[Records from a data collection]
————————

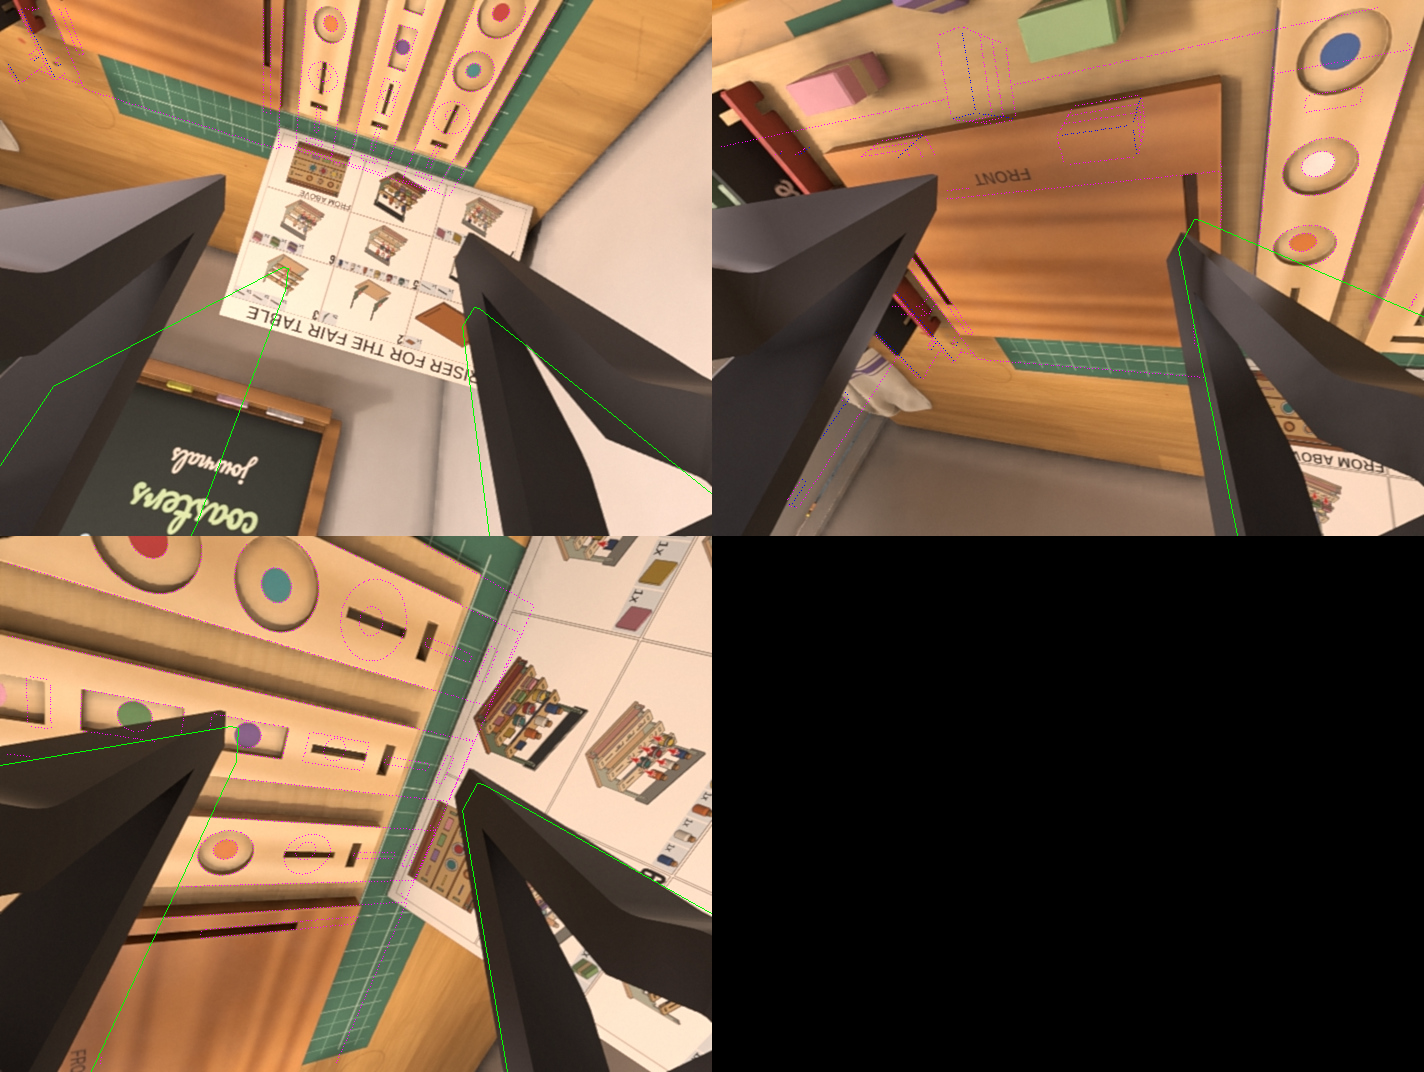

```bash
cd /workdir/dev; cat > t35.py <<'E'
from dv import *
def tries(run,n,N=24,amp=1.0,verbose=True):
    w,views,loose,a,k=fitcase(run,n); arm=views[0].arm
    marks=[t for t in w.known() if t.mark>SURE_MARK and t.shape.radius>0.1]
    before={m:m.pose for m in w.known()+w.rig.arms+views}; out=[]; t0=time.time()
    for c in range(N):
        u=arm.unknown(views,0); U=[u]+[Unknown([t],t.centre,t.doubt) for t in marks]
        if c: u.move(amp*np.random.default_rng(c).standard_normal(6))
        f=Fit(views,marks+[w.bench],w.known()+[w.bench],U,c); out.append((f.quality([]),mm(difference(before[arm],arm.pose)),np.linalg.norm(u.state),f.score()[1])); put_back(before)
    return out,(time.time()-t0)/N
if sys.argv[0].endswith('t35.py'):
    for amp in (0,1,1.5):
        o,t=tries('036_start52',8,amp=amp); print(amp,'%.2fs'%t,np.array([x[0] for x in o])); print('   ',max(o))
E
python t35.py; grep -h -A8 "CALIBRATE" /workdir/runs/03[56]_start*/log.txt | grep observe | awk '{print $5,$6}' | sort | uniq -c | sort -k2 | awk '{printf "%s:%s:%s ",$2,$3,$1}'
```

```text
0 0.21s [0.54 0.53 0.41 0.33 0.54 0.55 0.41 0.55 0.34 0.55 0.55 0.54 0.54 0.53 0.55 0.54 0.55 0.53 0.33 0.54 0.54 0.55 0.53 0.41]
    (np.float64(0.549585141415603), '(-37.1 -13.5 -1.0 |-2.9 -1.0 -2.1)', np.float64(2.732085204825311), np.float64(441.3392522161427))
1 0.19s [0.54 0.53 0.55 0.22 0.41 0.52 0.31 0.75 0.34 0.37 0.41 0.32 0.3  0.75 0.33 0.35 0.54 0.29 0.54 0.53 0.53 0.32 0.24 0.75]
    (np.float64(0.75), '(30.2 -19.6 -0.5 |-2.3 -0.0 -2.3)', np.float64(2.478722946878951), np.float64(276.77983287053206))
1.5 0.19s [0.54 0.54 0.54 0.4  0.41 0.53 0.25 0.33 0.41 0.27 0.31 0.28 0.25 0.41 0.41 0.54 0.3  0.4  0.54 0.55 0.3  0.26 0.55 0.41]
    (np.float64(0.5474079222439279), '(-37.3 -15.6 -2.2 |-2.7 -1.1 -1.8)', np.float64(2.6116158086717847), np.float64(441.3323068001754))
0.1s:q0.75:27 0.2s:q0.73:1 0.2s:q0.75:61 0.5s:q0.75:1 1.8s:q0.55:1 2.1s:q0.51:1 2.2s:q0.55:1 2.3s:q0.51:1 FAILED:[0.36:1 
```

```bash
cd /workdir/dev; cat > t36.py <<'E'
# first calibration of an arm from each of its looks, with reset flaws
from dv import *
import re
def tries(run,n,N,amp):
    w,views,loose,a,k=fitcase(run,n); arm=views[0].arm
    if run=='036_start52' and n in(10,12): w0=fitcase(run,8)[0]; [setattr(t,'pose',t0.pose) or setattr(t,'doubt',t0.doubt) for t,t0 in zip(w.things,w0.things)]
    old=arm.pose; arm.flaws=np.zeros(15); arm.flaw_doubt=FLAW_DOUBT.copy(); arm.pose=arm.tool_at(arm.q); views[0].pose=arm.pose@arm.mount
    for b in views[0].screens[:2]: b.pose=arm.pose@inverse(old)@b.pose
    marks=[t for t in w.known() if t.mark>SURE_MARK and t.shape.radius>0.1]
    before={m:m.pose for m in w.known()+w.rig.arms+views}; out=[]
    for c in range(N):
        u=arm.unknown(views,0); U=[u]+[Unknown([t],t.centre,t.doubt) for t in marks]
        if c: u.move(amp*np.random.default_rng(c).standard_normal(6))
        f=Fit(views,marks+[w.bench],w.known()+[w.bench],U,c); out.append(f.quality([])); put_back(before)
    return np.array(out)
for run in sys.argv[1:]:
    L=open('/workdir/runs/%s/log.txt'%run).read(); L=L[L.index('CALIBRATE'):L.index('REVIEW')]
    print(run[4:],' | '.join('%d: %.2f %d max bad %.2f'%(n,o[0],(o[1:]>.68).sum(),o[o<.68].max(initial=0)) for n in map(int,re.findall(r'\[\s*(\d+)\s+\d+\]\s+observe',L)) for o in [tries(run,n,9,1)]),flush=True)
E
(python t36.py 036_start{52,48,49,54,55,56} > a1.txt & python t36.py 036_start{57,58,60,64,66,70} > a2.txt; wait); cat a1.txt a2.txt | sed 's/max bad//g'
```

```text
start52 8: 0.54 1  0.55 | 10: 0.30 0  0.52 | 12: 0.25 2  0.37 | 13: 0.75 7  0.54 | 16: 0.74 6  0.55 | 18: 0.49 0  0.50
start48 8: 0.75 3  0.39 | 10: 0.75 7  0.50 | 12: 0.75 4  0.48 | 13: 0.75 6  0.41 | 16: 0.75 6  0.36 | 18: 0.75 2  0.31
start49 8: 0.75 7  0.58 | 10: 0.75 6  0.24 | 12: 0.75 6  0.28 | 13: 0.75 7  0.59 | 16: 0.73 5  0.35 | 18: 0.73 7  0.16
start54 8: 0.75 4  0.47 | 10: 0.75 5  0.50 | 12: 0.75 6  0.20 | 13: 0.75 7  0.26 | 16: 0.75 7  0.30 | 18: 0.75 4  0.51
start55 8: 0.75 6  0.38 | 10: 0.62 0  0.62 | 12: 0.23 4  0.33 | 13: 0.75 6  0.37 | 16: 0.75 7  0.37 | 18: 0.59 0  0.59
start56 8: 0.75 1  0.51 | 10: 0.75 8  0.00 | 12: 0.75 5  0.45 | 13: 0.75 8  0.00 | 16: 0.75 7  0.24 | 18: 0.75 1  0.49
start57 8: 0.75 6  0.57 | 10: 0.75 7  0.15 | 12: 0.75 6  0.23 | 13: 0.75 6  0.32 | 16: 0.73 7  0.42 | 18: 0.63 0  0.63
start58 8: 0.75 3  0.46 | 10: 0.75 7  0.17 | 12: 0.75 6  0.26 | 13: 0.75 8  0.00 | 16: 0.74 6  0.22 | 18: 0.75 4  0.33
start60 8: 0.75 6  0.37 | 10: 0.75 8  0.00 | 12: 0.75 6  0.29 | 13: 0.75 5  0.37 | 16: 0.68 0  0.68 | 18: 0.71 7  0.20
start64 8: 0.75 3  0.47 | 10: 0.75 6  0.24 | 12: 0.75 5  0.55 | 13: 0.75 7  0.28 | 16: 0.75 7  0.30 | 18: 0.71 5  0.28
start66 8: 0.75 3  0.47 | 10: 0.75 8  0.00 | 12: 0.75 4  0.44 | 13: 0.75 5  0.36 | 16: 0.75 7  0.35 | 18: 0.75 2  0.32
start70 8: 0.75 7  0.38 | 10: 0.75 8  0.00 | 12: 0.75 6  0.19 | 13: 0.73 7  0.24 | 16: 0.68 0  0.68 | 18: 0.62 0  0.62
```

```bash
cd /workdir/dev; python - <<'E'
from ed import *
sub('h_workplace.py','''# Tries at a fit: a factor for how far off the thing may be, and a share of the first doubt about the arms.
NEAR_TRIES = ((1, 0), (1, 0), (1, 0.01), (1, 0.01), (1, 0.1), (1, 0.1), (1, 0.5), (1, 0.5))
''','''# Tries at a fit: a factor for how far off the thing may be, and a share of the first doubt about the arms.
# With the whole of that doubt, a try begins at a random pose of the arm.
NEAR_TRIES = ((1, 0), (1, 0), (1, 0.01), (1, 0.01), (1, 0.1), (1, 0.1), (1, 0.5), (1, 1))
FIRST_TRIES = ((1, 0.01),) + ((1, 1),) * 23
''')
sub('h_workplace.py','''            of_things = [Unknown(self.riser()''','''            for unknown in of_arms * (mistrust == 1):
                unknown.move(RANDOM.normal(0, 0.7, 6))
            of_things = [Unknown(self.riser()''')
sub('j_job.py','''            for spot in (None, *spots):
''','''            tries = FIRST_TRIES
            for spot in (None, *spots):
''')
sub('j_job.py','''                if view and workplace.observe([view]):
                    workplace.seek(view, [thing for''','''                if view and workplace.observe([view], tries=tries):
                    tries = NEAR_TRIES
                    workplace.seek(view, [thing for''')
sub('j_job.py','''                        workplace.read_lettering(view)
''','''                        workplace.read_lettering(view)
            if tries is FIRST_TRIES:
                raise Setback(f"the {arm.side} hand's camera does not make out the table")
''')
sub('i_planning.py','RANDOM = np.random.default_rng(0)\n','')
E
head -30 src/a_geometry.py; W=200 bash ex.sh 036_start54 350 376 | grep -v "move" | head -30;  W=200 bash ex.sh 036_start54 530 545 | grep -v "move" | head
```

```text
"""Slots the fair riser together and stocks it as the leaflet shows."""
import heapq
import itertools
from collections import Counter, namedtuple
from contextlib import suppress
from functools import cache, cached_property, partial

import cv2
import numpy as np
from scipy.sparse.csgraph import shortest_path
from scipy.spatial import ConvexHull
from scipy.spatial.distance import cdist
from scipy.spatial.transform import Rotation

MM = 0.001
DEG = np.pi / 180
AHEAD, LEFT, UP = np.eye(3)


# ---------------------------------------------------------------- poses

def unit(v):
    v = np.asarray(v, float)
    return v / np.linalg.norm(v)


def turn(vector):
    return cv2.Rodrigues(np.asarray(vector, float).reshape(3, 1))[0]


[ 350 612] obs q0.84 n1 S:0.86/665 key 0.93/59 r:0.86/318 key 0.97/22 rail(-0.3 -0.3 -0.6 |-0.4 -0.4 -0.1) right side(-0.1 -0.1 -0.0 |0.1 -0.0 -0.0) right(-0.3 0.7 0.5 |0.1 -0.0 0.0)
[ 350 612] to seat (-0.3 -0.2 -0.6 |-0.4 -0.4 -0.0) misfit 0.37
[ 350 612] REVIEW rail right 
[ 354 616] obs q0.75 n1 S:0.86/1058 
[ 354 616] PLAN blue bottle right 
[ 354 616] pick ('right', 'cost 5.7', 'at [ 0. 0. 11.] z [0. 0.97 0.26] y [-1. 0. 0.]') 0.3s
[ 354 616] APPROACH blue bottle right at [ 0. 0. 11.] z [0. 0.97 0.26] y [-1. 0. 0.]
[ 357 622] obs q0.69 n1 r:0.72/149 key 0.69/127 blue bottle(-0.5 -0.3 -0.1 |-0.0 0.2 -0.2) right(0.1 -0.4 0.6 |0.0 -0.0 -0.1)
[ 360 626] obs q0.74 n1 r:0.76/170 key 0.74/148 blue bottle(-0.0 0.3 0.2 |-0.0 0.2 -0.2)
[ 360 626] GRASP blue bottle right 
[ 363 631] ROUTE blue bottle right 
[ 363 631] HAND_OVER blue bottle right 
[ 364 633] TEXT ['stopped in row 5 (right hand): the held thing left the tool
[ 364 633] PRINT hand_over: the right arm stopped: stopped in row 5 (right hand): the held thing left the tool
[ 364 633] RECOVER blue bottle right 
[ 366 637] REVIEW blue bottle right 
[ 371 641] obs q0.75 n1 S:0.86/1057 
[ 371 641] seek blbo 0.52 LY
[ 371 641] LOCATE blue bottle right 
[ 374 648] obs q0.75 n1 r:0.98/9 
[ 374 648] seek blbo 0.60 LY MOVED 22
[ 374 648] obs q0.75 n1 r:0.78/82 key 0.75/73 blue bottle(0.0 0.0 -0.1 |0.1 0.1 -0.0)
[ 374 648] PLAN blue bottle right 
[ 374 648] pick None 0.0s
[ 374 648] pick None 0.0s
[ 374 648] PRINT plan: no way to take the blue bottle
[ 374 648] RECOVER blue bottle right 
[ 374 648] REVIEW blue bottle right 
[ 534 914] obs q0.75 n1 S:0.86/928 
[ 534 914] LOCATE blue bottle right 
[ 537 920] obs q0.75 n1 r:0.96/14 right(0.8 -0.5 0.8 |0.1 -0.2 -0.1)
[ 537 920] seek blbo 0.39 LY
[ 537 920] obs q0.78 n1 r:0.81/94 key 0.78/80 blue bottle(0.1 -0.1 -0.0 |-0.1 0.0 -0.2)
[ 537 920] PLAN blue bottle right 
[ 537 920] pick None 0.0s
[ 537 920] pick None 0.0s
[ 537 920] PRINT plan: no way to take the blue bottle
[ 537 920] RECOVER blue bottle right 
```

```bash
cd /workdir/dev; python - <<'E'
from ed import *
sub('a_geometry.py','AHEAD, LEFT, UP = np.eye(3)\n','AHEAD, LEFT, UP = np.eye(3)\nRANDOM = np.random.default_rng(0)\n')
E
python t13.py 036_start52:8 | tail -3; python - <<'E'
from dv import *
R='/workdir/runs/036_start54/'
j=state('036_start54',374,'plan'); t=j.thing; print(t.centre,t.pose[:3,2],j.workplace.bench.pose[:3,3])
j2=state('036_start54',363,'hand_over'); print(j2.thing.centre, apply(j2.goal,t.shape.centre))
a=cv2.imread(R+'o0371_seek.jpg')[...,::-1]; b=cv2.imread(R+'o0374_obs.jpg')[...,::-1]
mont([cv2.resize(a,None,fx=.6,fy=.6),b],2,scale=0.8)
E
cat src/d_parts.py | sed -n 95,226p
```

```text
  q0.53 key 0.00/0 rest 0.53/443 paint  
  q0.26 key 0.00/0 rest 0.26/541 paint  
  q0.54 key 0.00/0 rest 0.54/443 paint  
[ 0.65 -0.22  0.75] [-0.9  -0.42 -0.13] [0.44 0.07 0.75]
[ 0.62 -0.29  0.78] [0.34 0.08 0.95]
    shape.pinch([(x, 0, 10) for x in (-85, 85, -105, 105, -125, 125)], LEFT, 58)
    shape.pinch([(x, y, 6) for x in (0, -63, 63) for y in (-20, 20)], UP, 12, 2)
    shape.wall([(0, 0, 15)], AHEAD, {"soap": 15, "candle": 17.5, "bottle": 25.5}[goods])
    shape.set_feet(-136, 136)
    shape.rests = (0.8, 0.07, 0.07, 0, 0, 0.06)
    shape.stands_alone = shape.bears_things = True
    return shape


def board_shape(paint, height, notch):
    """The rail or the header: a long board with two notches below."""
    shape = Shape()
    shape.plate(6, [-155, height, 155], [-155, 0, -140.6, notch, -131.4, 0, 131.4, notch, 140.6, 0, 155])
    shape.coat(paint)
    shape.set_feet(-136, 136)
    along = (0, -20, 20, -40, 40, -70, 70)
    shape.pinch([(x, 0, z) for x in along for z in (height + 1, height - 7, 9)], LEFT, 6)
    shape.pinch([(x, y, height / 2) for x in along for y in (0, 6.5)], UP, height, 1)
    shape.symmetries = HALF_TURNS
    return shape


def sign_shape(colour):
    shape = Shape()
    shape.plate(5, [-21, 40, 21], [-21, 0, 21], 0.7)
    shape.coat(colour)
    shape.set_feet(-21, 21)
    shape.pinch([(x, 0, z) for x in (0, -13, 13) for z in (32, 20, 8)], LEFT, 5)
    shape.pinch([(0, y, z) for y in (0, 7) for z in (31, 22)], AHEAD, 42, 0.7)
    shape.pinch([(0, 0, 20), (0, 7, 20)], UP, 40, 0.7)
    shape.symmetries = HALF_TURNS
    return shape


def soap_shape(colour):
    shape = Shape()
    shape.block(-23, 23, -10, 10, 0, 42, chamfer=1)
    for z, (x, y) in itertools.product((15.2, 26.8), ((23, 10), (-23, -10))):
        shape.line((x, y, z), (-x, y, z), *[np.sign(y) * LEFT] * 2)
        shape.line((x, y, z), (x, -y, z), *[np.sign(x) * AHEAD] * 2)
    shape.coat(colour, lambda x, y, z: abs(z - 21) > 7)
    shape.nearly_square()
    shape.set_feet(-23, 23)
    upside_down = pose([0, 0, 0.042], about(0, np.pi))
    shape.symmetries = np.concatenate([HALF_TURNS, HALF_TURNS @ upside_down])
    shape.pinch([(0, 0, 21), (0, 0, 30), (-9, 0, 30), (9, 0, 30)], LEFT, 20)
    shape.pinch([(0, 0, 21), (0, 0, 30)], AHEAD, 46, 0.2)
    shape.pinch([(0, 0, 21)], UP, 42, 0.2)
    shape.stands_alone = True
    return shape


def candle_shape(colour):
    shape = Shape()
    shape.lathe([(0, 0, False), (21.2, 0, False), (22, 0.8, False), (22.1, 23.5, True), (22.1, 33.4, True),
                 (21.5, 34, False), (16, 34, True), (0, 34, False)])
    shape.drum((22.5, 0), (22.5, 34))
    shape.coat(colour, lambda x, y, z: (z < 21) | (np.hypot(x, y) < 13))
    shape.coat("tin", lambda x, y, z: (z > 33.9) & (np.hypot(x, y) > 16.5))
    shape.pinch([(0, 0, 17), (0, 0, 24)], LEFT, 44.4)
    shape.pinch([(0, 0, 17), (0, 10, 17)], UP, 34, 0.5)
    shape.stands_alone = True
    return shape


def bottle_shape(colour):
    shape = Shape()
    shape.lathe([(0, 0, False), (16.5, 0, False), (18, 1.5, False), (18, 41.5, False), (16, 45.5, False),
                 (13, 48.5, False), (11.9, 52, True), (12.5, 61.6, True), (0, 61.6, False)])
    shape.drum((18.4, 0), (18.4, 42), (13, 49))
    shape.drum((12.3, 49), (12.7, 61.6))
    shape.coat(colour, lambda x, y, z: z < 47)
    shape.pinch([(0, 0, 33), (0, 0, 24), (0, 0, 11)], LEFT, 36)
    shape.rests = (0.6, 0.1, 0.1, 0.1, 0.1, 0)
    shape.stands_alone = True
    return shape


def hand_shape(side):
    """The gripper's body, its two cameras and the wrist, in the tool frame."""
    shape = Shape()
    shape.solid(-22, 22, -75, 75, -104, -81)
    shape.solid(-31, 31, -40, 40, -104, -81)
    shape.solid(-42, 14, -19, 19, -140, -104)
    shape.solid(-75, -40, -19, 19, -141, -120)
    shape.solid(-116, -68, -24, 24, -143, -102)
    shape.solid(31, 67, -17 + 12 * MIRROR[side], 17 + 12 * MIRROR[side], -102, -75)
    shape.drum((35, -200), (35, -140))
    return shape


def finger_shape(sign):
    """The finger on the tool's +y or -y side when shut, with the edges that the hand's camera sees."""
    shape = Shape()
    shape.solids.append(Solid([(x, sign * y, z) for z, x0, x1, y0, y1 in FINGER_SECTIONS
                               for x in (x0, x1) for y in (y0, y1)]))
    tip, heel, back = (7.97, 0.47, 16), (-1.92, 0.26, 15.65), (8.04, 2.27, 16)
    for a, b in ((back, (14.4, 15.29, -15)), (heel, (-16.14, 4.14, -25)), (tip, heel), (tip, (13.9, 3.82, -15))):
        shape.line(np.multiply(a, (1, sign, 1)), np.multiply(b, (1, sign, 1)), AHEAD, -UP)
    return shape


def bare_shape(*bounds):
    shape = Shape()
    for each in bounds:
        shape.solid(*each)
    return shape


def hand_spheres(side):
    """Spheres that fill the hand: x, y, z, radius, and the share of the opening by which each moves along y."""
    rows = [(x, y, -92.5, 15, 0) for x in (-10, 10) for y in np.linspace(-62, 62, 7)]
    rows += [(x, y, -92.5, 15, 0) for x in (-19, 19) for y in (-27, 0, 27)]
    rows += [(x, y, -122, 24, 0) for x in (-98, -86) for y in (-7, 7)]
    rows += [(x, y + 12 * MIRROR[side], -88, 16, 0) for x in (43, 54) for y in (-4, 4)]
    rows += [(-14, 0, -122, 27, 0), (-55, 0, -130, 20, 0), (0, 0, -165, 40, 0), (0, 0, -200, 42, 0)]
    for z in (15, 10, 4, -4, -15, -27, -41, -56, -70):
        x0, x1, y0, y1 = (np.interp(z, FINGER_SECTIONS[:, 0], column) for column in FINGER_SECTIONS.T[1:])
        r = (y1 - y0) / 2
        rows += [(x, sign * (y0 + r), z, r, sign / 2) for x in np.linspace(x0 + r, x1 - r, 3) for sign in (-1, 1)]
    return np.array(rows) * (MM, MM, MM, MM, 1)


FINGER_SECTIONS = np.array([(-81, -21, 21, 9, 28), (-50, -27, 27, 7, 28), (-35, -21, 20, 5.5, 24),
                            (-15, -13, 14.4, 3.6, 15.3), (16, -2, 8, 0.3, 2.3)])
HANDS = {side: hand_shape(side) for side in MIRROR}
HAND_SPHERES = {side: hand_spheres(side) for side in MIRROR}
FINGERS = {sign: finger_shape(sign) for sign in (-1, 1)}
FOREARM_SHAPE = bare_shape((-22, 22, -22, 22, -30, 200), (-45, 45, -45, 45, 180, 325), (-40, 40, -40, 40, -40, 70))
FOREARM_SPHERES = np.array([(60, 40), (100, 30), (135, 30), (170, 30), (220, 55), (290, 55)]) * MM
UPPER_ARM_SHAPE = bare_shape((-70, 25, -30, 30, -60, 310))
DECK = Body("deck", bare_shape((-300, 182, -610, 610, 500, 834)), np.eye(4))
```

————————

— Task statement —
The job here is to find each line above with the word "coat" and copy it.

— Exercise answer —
    shape.coat(paint)
    shape.coat(colour)
    shape.coat(colour, lambda x, y, z: abs(z - 21) > 7)
    shape.coat(colour, lambda x, y, z: (z < 21) | (np.hypot(x, y) < 13))
    shape.coat("tin", lambda x, y, z: (z > 33.9) & (np.hypot(x, y) > 16.5))
    shape.coat(colour, lambda x, y, z: z < 47)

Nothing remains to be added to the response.